Combined with vigorous enforcement, the AKS and FCA have netted thousands of criminal convictions and record fines, many of which have been paid by the biggest names in healthcare, such as Pfizer, Glaxo Smith Kline, Eli Lilly, Merck, Johnson & Johnson, Novartis, Smith & Nephew, Medtronic, and Allergan. These firms, and many others, have been compelled to enter into multi-year corporate integrity agreements mandating stellar compliance and ethics programs and oversight by outside watchdogs.

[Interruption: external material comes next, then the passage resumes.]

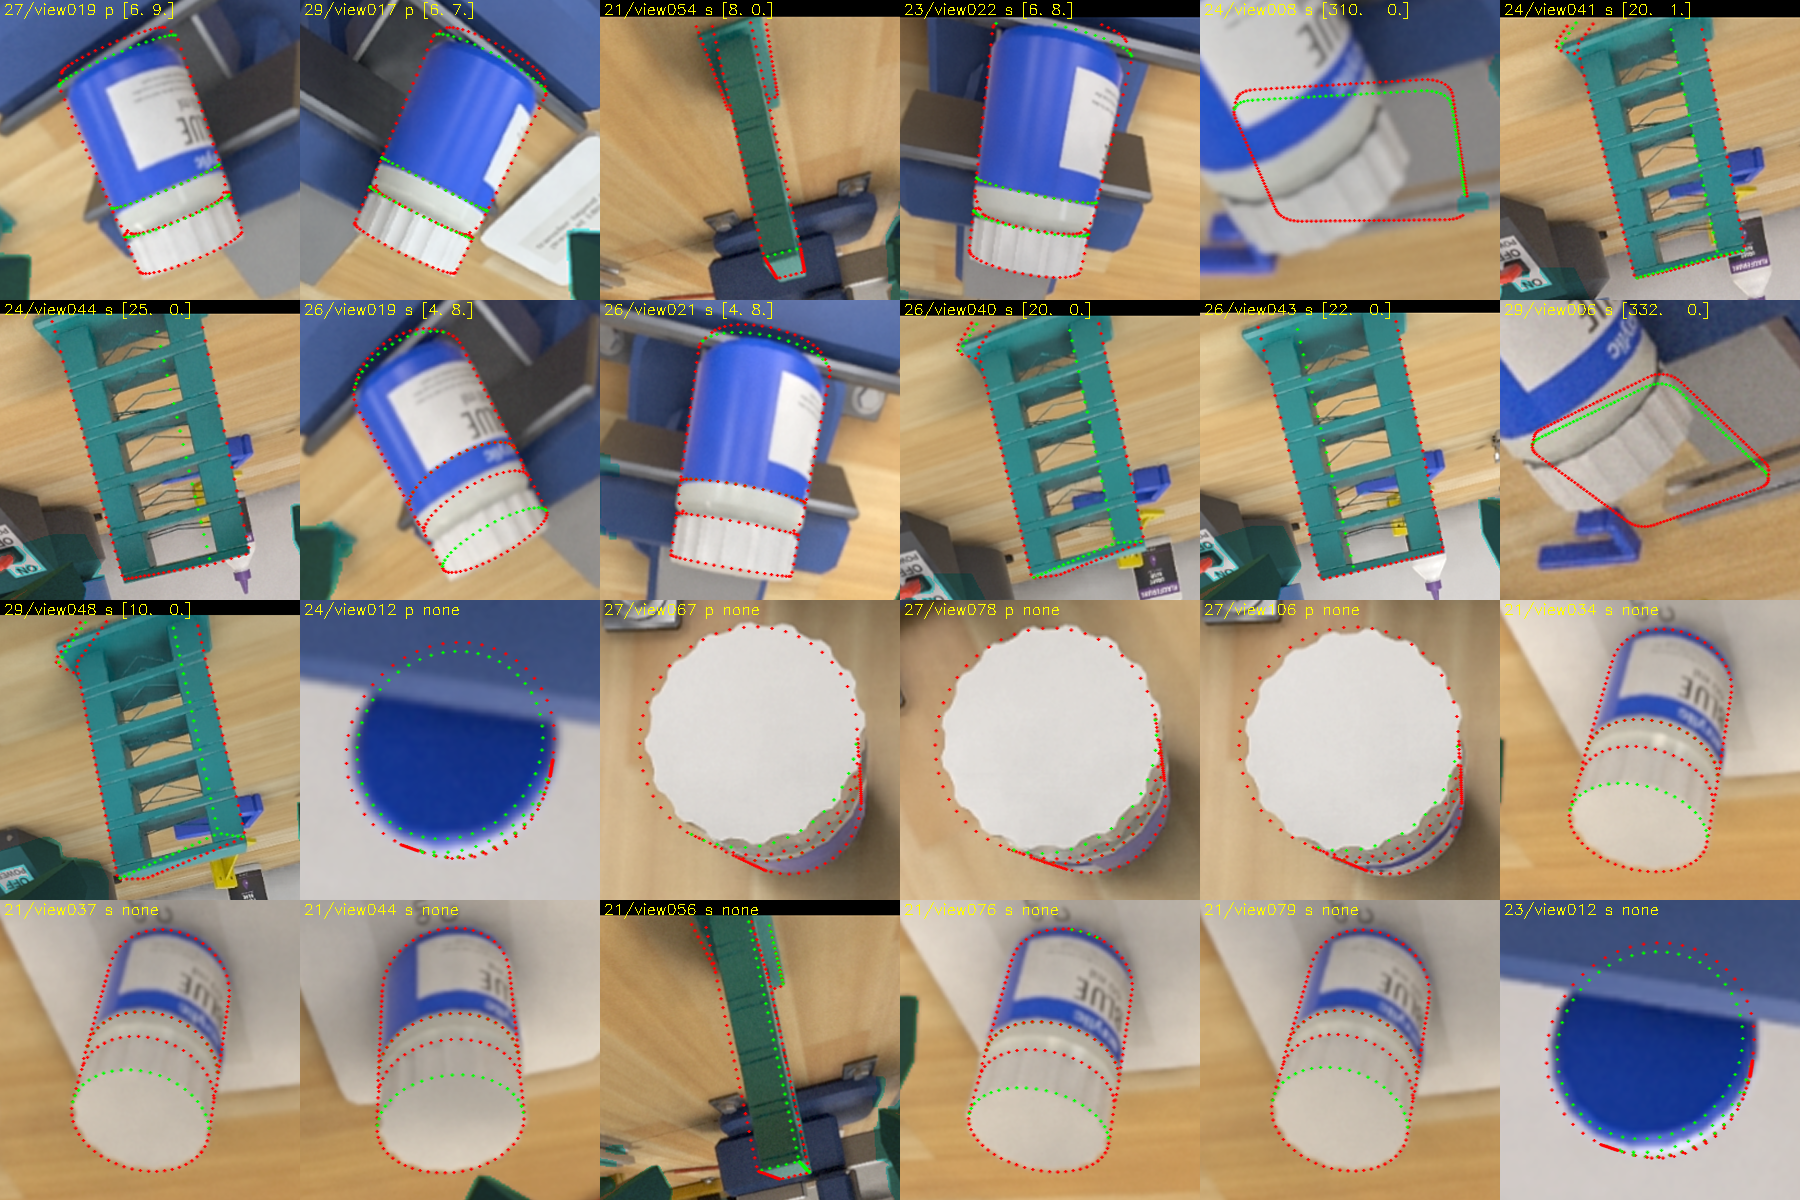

As a compliance officer practicing in the pharmaceutical and medical device industry for over 10 years, I have both witnessed and participated in a grand, multi-billion-dollar experiment to find the cure to the industry’s apparent compulsion to engage in corrupt business practices. This experiment involved the creation and implementation of stacks of policies, procedures, controls, and training programs designed to compel and induce compliance with the law and high ethical standards. The results of this experiment are in. This approach has been and continues to be an utter failure. If it had any potency whatsoever in driving ethical behavior, we would not witness so many firms like Johnson & Johnson, Allergan, Pfizer, and Novartis, with textbook compliance and ethics programs, be repeat offenders. In 2017 alone, the healthcare industry paid US$2.7 billion in FCA penalties.
Despite these data, like the robin who kept banging his head against my window, we compliance professionals and corporate counsel continue to focus our efforts on creating new policies and training programs with the hope that they will lead us to the promised land. We do this because it’s easy and the real solution is hard. It is past time to recognize the primary root cause of corruption — a failure of top leadership.
We are powerless to pick our leaders. But, perhaps we should try something new. Instead of tossing more policies, procedures, and controls on the heap, let’s focus all our energies on coaching our board of directors and senior leaders on how they can and must stop passing the buck to the compliance and law departments and take personal responsibility for driving ethical behavior. Specifically, tell your leaders that to create and sustain a strong ethical culture they must:
- Understand and master the rules well enough to teach them and expect that every other leader in the company to do the same.
- Put compliance and ethics at the top of every business meeting and expect every other leader in the company to do the same.
- Fire any leader in the company who cannot or will not meet the first two expectations.
- Get their head out of their spreadsheets for a while and remind everyone the reason the company is in business with the objective of becoming a purpose-driven organization.
This approach is risky. But, so is repeating the mistakes of the past. The robin on my back porch had an excuse for its futile behavior. What’s yours?